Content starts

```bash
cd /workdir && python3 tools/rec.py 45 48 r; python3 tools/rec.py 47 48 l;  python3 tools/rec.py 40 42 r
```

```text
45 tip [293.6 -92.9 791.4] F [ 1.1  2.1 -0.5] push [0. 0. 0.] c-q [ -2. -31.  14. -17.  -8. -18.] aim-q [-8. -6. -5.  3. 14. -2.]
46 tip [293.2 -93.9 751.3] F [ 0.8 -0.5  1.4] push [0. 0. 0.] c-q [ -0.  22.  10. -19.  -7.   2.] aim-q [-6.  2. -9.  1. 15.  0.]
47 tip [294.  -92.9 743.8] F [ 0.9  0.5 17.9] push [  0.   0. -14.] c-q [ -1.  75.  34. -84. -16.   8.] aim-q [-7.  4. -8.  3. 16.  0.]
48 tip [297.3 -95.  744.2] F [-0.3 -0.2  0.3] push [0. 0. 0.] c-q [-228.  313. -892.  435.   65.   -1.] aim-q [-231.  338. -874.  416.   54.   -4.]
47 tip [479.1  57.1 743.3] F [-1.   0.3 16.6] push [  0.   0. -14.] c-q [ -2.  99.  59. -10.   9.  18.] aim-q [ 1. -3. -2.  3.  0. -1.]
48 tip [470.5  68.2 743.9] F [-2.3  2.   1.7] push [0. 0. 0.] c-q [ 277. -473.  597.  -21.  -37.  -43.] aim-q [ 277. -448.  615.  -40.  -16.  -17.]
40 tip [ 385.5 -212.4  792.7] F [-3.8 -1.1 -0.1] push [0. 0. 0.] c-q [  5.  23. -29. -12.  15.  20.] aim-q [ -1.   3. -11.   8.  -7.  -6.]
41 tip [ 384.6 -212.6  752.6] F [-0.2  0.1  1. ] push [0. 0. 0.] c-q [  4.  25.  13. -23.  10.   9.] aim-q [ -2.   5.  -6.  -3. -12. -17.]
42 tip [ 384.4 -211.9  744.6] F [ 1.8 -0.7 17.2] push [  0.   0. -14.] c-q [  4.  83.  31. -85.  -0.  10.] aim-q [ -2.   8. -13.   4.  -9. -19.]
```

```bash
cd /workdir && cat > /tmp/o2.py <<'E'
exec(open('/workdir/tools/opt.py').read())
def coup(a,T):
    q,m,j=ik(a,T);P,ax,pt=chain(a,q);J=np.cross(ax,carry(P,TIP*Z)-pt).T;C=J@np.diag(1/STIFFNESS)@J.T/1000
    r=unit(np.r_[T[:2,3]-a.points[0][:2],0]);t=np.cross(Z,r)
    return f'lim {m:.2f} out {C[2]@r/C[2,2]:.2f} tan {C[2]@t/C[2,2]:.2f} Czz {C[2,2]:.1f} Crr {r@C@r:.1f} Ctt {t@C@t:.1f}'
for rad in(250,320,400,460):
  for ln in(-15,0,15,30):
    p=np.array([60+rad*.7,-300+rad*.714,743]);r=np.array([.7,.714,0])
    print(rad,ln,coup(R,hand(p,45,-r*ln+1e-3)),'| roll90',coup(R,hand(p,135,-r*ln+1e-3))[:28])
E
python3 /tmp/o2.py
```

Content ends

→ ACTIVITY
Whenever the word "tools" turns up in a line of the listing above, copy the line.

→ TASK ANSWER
cd /workdir && python3 tools/rec.py 45 48 r; python3 tools/rec.py 47 48 l;  python3 tools/rec.py 40 42 r
exec(open('/workdir/tools/opt.py').read())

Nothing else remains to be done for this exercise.